海の底には何がある

これは日記だ。ブログじゃない。

かゆかゆが頭から離れません

「たすけて、おとうさん」を読んだ。実は7月の終わりに手元に届いていて(いつもありがとうございます)、最初の二編を読んでこれはじっくり読まなきゃ、と思っているところで怒濤のこの一月に突入。学会大会も終って、やっと読む時間が取れたので残りの作品(短編集なのです)を読み終える。

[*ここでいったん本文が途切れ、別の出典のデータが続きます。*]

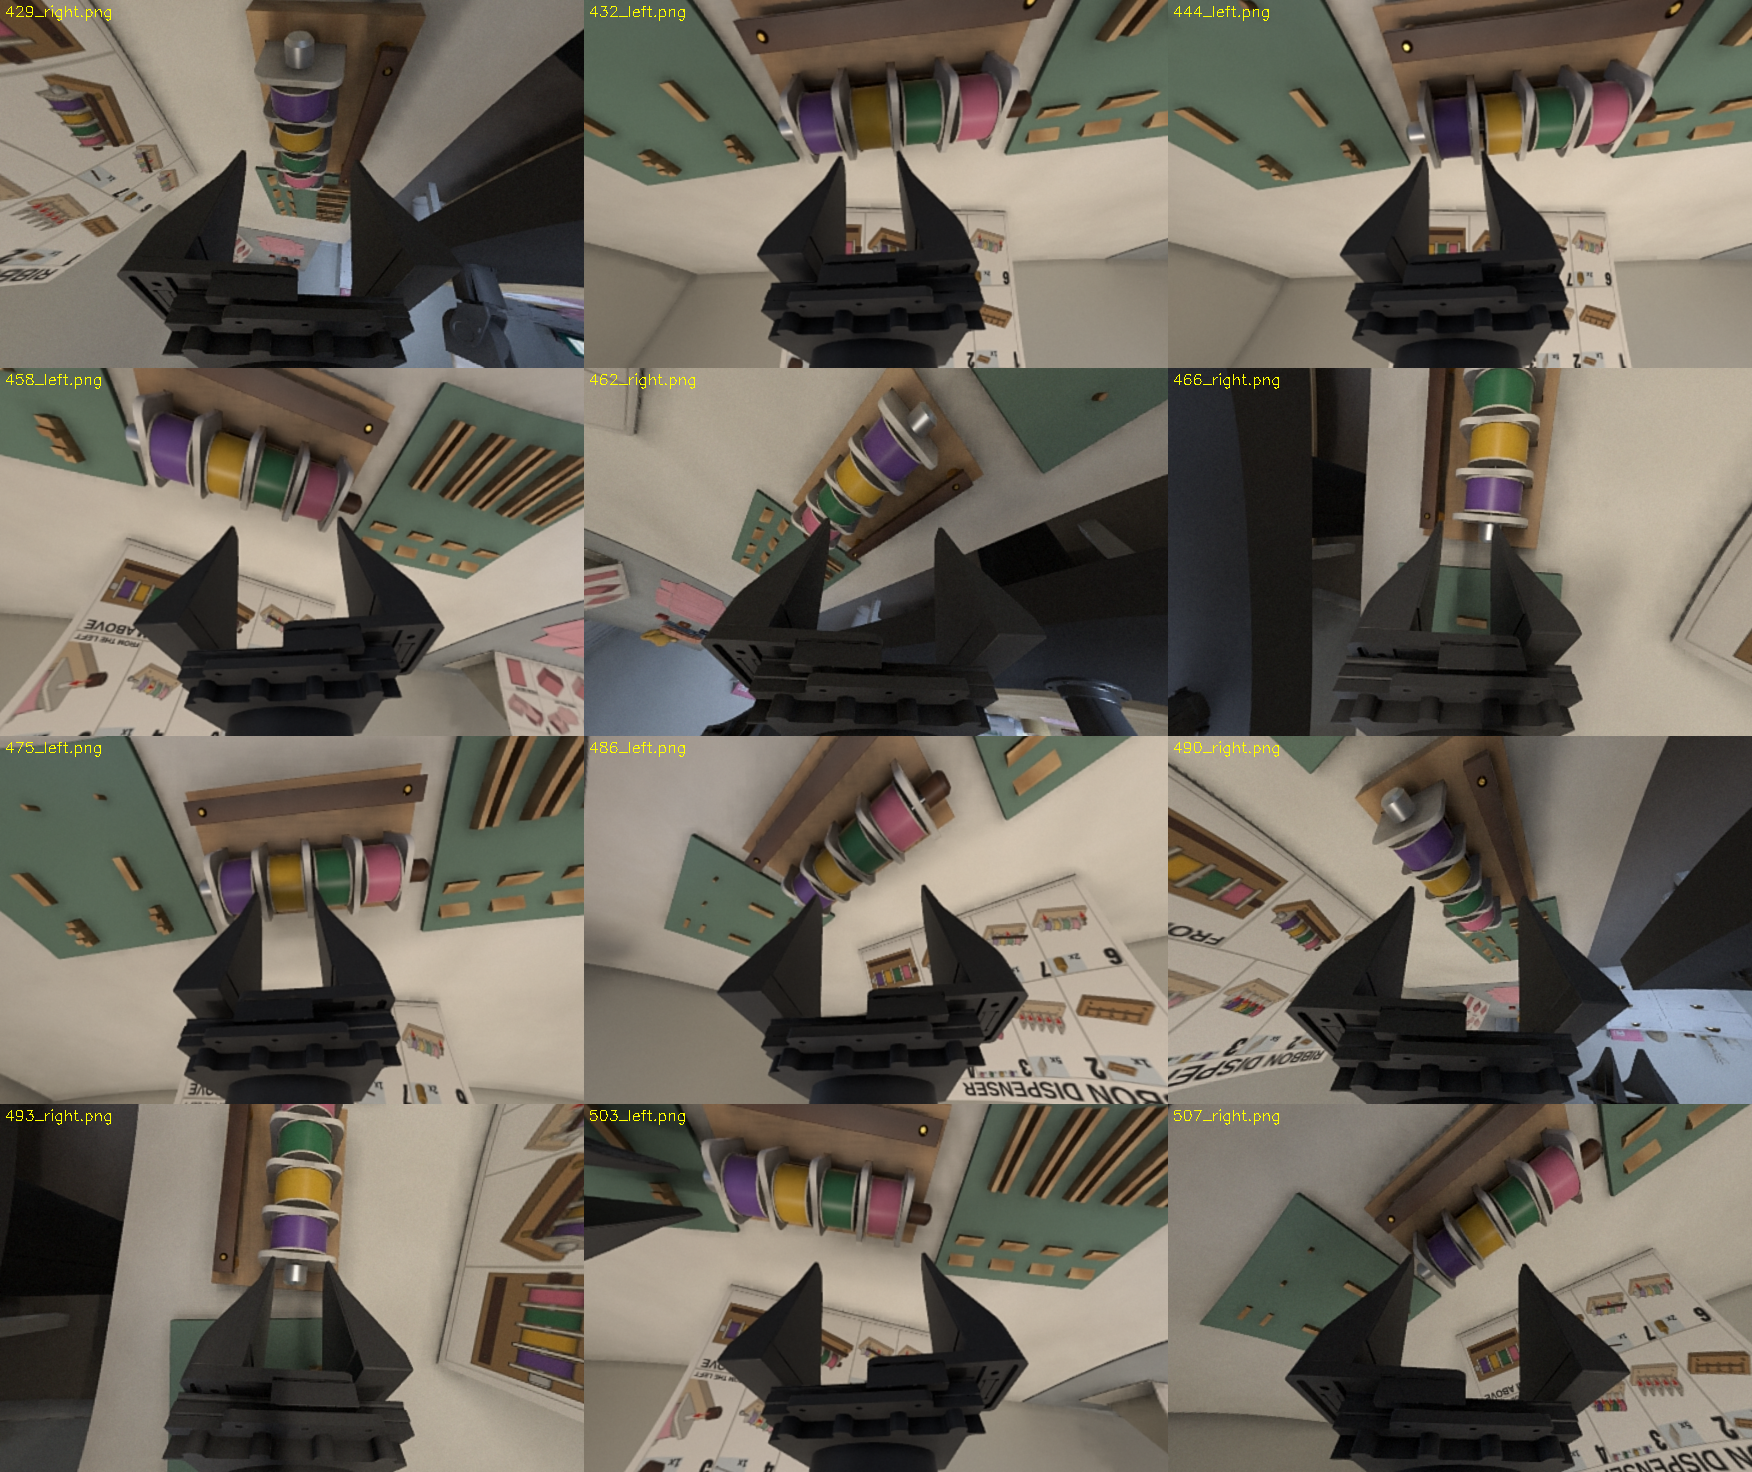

人間と言うものはここ数百年ほどでそれほど進歩しているわけでもないので、たとえば文学作品の中で人間についての新しい理解が出てくるところに出くわすなんてそうそうあるものでもないと思う。まあだからといって、古典だけあれば文学はもう要らないのかというと、そうでもない。テーマは同じであっても、それを現代の言葉で繰り返して語ることで、より切迫性を持って受け手にそのテーマを伝えることができると思うわけだ。音楽にはカバーバージョンがあり映画にはリメイクがある。で、この本は、小説でちょっと変わった形でそれを試みたものだろうと思うのだ。12編ある短編のそれぞれに、例えばピノキオだったりカフカの変身だったりという本歌があって、その一部が引用されながら、それとパラレルな話が現代を舞台に震災や経済問題やアイドルの話といった社会問題とも絡みながら語られて行く、というそういう形式だ。

それぞれの話は当たり前だがいろいろ違っているけれども、全体としては「前世代の呪い」みたいなものが底流として一貫して存在しているように思われた。呪いというと言い過ぎかもしれないが、決して両手を上げて歓迎すべきものとも言えない前世代が残した影響。現行世代はこれに苦しめられているのである、と考えれば、これはまさに今の社会の事を述べてドンピシャリである。ちゃんと前の戦争の事を精算しといてくれよう、とか、たくさん放射性廃棄物残してくれちゃってよう、という。やはりこれは古典を読むだけでは得られない理解だろうと。

12編あるお話だが、最初の数編は主人公(というか子供側)の閉塞感がとても強い話に感じられたが、後半に進むにつれて、主人公が解放される話が増えて伸び伸びした話であると言う印象が強くなった。これは意図的な配列なのか、それとも雑誌掲載順だとしたら大岡先生の心境の変化を表しているのか、どっちだろうかしら。

で、私的に好きな話は、「ちんちんかゆかゆ」は置くとすると、「イワンのばか」を底本にした「悪魔はだれだ?」と「詐欺師フェーリクス・クルルの告白」がネタの「うそつきは何の始まり?」の二つだ。どちらも主人公の心が空っぽなのがとても素敵。あと、「変身」を元にした「硬くてきれいで無慈悲で」はそのSFチックな話の展開が面白かった。

ということで、表紙もかわいらしいこの本、皆さんもどうぞお読みください。